The move comes at a critical time. EU semiconductor producers have long been losing ground to rivals outside the bloc, with leading global players now able to produce smaller and more advanced chips. In addition, the European semiconductor industry’s CAPEX spending has stagnated at around 4% of total expenditure (Asia-Pacific: 63% in 2019). Action is needed, and not just through the initiative or increased CAPEX spending.

In this article, we consider three areas of action, and make a recommendation, that are key to the future success of the EU semiconductor industry. The first is how the industry can leverage one of its main strengths, namely its solid grounding in the manufacture/design of conventional industrial semiconductor products. The second is how the industry can maintain a critical mass, while the third examines how the EU’s new initiative can help to sustain this base. Lastly, we outline why we believe partnering with non-EU technology players is the key to success for EU semiconductor producers.

A strong base to build on

The EU has a solid base in the manufacture, design and research of established technology nodes, and this can be leveraged to rebuild its semiconductor industry. In manufacturing, 49% of all installed capacity is for nodes of ≥0.2 micrometers, the highest share in the world. This ensures a strong base to build on and availability of skilled labor for a manufacturing scale-up. Key production centers in the EU and European Free Trade Association (EFTA) include Austria, France, Germany, Italy, Ireland and the Netherlands, all of which are home to several leading manufacturers.

The EU and EFTA is also home to leading specialized application integrated device manufacturers, with highly competitive players in analog and microcontroller applications, in particular. This will be key to attracting talent.

Regarding research, the EU has a strong research footprint focused on small and medium batch sizes of 100mm and 200mm wafers. Key centers include Fraunhofer in Germany, IMEC in Belgium and CEA-Leti in France. They will play a key role in scaling up the EU R&D effort required to meet the goals of the EU’s initiative.
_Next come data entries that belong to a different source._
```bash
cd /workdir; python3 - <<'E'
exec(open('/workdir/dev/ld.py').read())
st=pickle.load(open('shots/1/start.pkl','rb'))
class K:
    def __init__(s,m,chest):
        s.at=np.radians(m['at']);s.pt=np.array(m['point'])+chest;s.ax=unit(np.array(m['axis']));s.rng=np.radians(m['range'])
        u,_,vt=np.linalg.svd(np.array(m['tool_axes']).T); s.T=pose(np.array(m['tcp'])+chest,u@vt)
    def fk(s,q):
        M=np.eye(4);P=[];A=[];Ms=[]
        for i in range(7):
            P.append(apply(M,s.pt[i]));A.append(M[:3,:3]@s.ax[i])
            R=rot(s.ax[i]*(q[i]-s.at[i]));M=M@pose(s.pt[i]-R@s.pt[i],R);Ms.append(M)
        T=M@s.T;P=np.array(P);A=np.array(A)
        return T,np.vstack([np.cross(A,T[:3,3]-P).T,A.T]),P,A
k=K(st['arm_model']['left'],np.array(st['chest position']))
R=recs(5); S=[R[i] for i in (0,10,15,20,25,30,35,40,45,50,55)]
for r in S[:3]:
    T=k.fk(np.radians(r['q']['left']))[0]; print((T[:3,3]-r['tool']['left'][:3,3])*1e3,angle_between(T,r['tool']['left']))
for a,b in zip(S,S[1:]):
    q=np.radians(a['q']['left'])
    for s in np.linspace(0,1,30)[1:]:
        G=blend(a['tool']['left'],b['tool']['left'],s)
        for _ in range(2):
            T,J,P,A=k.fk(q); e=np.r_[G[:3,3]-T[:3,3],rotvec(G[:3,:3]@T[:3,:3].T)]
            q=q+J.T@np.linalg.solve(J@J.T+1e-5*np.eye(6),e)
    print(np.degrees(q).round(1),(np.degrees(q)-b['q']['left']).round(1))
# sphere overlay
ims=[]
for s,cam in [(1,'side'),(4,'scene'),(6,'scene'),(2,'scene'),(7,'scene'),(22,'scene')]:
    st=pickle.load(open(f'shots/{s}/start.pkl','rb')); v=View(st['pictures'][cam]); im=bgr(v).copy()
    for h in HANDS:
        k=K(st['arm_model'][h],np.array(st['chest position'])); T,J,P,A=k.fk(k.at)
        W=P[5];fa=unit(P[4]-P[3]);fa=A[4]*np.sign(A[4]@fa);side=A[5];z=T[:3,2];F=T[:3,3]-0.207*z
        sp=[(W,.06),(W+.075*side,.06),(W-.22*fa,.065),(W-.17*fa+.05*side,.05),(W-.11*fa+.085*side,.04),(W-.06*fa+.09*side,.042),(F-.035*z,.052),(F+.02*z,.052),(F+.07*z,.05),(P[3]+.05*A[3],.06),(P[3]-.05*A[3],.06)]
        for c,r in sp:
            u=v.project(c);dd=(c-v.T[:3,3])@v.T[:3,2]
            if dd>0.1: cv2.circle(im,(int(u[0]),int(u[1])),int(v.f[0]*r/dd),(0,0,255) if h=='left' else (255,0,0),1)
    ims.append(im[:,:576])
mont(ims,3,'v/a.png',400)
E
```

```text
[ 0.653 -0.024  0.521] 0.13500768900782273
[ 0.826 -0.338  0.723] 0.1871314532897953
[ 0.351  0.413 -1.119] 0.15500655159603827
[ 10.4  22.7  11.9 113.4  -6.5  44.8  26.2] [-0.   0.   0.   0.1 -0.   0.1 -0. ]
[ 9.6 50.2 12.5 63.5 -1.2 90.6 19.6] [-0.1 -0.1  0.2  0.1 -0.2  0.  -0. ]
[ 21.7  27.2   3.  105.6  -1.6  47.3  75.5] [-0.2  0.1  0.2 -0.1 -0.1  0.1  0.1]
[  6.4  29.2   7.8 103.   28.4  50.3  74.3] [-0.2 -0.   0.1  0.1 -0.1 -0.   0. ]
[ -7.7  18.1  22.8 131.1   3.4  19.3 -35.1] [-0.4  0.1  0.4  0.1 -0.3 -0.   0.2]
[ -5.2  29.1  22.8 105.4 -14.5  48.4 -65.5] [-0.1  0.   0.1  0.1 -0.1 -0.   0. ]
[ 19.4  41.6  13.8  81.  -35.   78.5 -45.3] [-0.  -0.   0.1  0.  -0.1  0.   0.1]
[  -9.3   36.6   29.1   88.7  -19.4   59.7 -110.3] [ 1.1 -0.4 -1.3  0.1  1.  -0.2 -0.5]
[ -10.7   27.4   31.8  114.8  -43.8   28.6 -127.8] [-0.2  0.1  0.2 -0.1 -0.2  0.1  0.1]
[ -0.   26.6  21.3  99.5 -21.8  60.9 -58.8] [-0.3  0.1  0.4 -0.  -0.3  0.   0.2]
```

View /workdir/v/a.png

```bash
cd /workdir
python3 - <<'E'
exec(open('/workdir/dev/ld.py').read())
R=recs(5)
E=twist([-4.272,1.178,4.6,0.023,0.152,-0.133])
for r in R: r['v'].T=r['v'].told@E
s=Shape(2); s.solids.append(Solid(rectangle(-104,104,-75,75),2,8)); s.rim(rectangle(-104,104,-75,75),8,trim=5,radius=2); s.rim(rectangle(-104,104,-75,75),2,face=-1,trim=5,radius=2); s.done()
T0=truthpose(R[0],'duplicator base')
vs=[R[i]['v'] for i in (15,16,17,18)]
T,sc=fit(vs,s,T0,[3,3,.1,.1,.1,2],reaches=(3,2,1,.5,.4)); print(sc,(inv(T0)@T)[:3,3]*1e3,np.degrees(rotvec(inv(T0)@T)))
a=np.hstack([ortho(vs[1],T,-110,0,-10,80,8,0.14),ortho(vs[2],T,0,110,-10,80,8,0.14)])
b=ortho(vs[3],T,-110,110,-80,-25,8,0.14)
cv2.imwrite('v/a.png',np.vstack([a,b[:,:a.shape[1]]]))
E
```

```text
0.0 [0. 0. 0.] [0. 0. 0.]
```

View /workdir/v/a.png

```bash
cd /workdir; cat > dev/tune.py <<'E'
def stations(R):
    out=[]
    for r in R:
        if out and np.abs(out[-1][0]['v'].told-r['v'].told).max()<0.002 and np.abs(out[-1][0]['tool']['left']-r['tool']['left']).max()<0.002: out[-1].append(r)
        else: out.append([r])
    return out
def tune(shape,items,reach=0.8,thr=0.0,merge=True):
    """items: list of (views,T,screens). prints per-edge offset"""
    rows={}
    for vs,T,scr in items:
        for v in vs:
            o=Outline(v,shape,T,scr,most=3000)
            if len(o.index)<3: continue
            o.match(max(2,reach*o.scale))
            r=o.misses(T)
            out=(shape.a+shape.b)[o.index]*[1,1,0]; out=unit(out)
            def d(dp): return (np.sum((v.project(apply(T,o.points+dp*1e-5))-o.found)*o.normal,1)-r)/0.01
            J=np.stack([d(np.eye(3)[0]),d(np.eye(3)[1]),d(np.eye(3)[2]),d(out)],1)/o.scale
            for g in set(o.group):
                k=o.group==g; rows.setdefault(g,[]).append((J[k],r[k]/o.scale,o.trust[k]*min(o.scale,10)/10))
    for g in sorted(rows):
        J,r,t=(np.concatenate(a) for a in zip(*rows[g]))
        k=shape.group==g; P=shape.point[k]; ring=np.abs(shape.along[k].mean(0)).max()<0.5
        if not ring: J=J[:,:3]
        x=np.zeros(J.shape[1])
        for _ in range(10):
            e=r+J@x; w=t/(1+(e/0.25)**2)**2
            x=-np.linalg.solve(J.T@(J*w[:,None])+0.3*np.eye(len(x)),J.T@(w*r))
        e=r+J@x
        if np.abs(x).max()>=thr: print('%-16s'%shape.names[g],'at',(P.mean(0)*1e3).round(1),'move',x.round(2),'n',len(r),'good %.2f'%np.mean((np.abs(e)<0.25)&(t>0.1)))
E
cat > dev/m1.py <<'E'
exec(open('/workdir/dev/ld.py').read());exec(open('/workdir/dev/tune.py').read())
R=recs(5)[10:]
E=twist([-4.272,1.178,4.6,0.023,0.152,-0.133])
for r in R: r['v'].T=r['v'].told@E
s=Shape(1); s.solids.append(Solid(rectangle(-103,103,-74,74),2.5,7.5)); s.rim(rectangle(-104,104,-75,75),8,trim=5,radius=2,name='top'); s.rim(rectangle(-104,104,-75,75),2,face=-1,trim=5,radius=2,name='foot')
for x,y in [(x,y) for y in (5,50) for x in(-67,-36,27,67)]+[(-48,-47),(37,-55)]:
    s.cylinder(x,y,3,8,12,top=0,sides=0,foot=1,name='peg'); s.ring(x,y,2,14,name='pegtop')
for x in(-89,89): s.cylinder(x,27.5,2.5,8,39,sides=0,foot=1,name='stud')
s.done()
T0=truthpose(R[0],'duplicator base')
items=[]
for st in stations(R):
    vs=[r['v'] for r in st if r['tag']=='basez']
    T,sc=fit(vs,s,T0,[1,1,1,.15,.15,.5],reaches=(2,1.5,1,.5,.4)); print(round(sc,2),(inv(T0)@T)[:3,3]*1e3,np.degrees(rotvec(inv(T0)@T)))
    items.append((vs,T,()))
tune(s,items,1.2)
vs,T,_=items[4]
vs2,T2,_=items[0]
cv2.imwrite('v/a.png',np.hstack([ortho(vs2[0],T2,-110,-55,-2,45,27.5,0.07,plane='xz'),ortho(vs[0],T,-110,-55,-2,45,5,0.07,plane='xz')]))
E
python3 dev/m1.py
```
"The EU needs to re-establish itself as a global semiconductor powerhouse – Even with a funding of EUR 145 bn this goal can only be achieved if the project is realized together with non-EU technology partners."
Portrait of Thomas Kirschstein
Partner
Hamburg Office, Central Europe

Why a critical mass is essential to survival

The initiative states that the EU needs a broader semiconductor base to ensure long-term competitiveness, and we agree. Logic and memory capability will be key for future competitiveness, but the EU currently lacks capability and scale in this area. Achieving critical mass will require two things: safeguarding industrial/automotive innovation , and safeguarding the semiconductor industry itself.

The latest breakthrough innovations heavily depend on semiconductors at current technology nodes (7 nanometers and 5 nanometers). This is particularly the case for the EU’s large and successful automotive and machinery sectors, where AI and autonomous driving applications are driving demand for semiconductors. With industry accounting for 24.6% of the eurozone’s GDP, the need to safeguard its survival is clear.

Currently, most 7nm and 5nm semiconductors are produced in Taiwan and South Korea. But reliance on these non-EU countries carries significant risk. Taiwan is highly prone to earthquakes, with a major seismic event every five years on average. In 1999, for example, a quake with a magnitude of 7.6 on the Richter scale led to a production loss of 20% of monthly output. The country is also caught up in a global trade dispute that could affect its ability to fulfill long-term delivery commitments. These risks need to be mitigated.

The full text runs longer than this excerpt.